What I found extremely interesting was that Deborah had held a fundraising event of some sort on May 11, 2015. On that date, no fewer than eight associations of professionals she oversees pumped $7200 into Deborah’s campaign account, including $2500 from the Committee for Medical Eye Care, and $2000 from Ortho PAC. In 2014 those profession-related PACs gave her a cool $18,100! The people her committee is supposed to police pump her campaign account full of money.

And Deborah hasn’t spent more than $2500 on a campaign, in total, for the last 20 years!

So then I looked to see what she spends this money on. For many years she spent it to help other candidates running for office, and to make small contributions to various political dinners, all the while keeping her total fund up around $100,000. That’s money she can keep when she retires. But over the last 10 months the balance has declined.

All of a sudden Assembly Member Glick is using her campaign funds to pay unusually large Amex bills, and when the campaign finance report asks for the purpose, she (improperly in my opinion) writes “other” offering no detail. How much are we talking about? Here are the numbers through the end of June for 2015:

 

$1270 in January;

$668 in March;

$1495 in April;

$1151 in May;

$1354 in June

 

Nearly $6000 in unexplained Amex payments over a six-month period. So the money comes in from Joy Tomchin, and the professional association PACs, and goes out through Deborah Glick’s Amex card, to pay for ??
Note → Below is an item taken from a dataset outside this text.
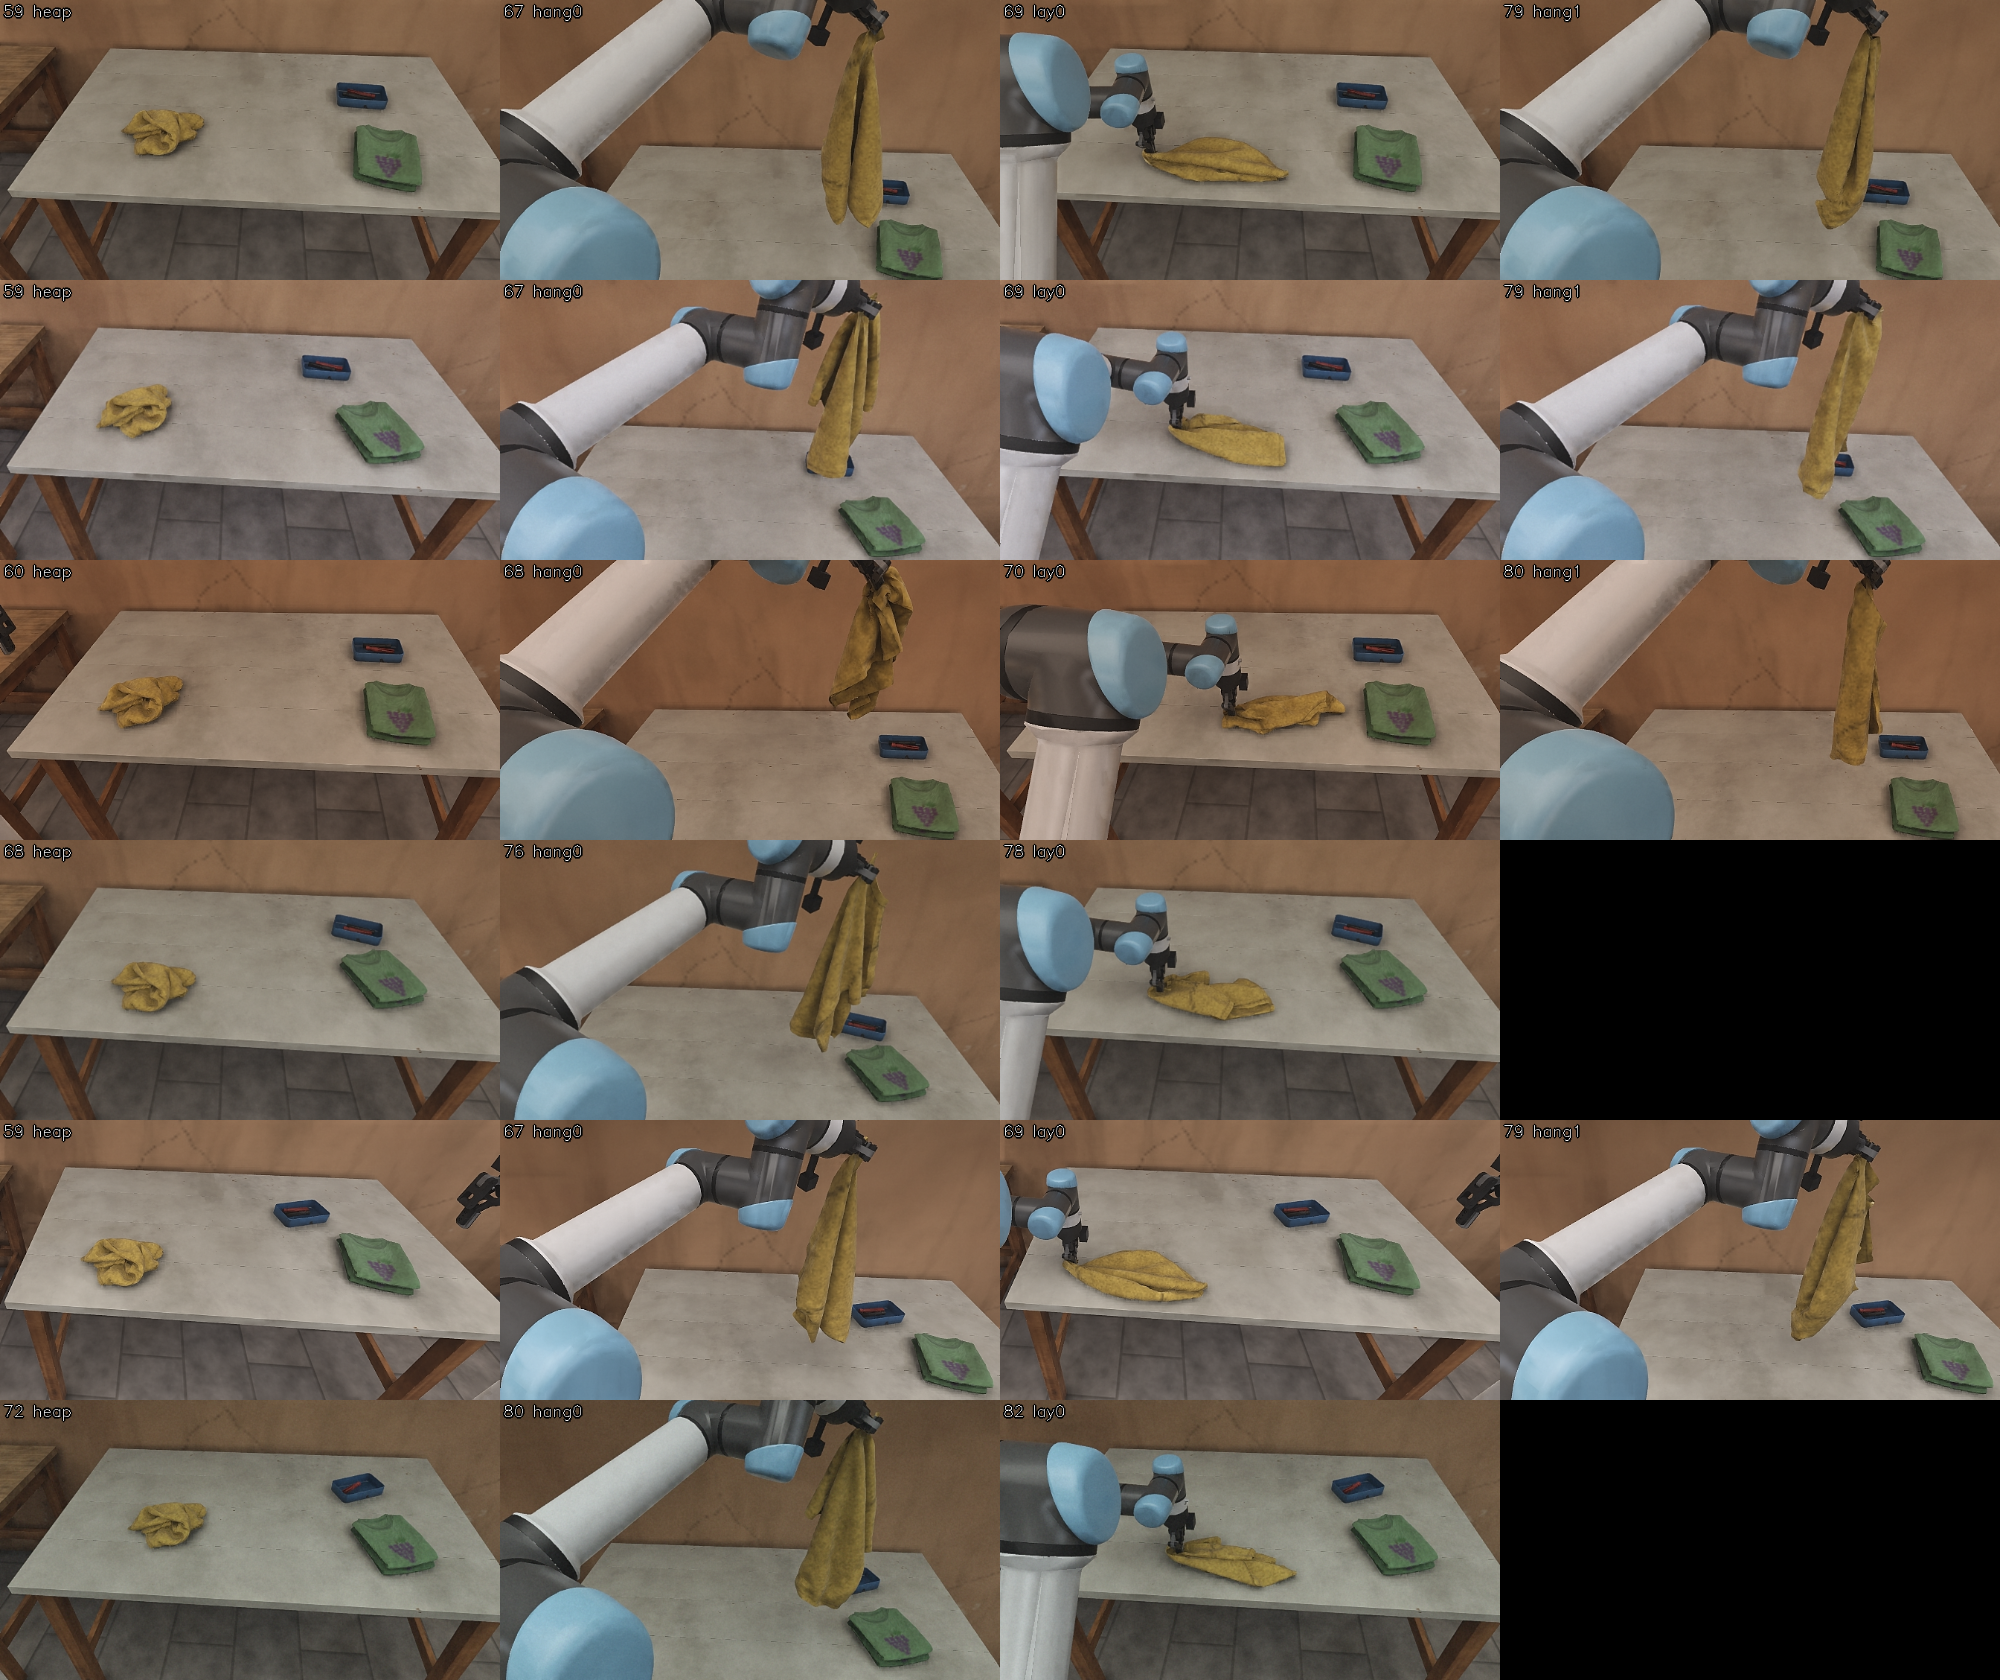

I, for one, would like some answers. I would like to know whether Deborah Glick will return what might be internet gambling proceeds to Joy Tomchin, so as to avoid even the appearance of impropriety. I would like to know why the Assembly Member takes money from the professional groups whose licenses her committee is supposed to oversee. Now that we all know, will she return that money? And finally, I would like to know what her $1000 plus Amex bills are about, and how much of the professional PAC money is finding its way into perks for the Assembly member?

Again, Assembly Member Glick, I invite you to respond right here in WestView.


 

Arthur Z. Schwartz is the Male Democratic District Leader for Greenwich Village, and is considering a run for Assembly against Deborah Glick. The opinions in this article are those of Arthur Schwartz and in no way reflect the opinions of the of WestView News.